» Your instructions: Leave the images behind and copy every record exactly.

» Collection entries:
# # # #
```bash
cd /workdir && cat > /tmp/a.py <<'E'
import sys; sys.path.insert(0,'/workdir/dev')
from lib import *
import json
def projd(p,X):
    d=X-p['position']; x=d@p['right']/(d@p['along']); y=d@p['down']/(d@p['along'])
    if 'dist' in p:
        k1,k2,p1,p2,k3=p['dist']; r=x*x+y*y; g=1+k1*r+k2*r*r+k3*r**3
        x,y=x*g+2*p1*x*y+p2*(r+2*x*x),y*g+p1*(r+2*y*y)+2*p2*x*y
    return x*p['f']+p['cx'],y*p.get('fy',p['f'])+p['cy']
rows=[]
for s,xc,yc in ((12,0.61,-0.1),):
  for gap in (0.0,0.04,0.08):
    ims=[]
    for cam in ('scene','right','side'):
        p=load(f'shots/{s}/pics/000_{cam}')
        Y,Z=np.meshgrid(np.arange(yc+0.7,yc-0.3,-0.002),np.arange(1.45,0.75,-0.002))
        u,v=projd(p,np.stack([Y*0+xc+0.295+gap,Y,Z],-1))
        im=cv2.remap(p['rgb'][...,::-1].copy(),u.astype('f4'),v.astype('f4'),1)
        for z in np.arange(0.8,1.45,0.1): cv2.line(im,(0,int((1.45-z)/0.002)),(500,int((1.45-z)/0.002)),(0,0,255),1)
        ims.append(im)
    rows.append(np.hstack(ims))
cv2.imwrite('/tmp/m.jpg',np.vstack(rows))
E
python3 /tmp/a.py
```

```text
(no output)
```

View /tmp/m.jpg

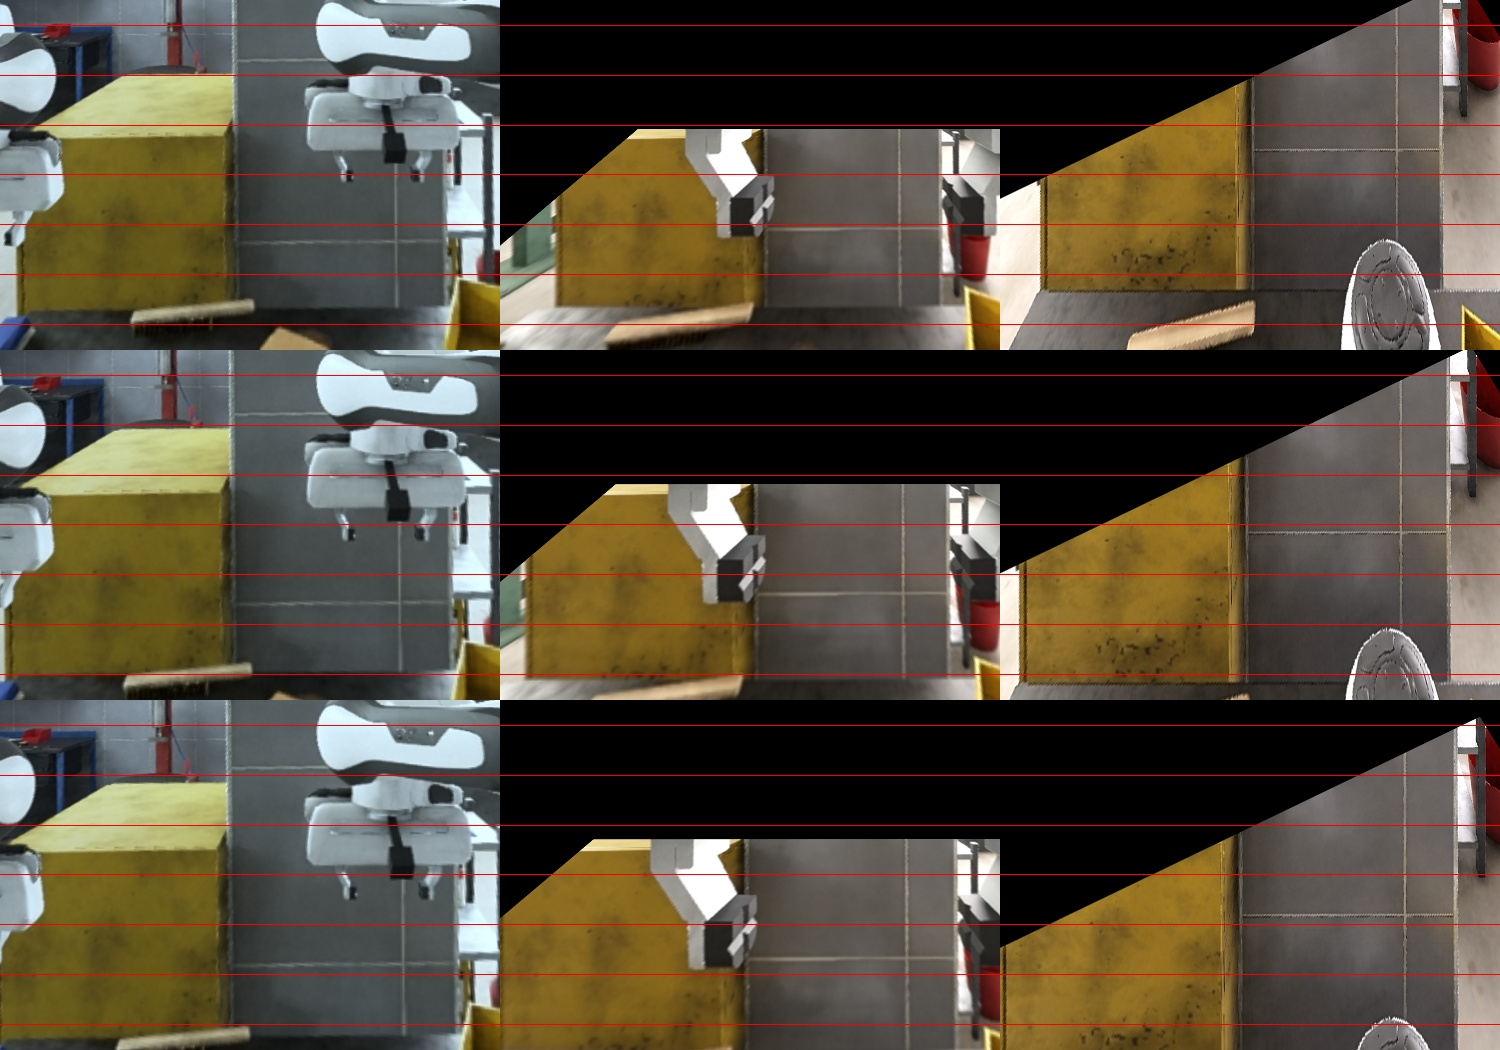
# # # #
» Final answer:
```bash
cd /workdir && cat > /tmp/a.py <<'E'
import sys; sys.path.insert(0,'/workdir/dev')
from lib import *
import json
def projd(p,X):
    d=X-p['position']; x=d@p['right']/(d@p['along']); y=d@p['down']/(d@p['along'])
    if 'dist' in p:
        k1,k2,p1,p2,k3=p['dist']; r=x*x+y*y; g=1+k1*r+k2*r*r+k3*r**3
        x,y=x*g+2*p1*x*y+p2*(r+2*x*x),y*g+p1*(r+2*y*y)+2*p2*x*y
    return x*p['f']+p['cx'],y*p.get('fy',p['f'])+p['cy']
rows=[]
for s,xc,yc in ((12,0.61,-0.1),):
  for gap in (0.0,0.04,0.08):
    ims=[]
    for cam in ('scene','right','side'):
        p=load(f'shots/{s}/pics/000_{cam}')
        Y,Z=np.meshgrid(np.arange(yc+0.7,yc-0.3,-0.002),np.arange(1.45,0.75,-0.002))
        u,v=projd(p,np.stack([Y*0+xc+0.295+gap,Y,Z],-1))
        im=cv2.remap(p['rgb'][...,::-1].copy(),u.astype('f4'),v.astype('f4'),1)
        for z in np.arange(0.8,1.45,0.1): cv2.line(im,(0,int((1.45-z)/0.002)),(500,int((1.45-z)/0.002)),(0,0,255),1)
        ims.append(im)
    rows.append(np.hstack(ims))
cv2.imwrite('/tmp/m.jpg',np.vstack(rows))
E
python3 /tmp/a.py
```

```text
(no output)
```

View /tmp/m.jpg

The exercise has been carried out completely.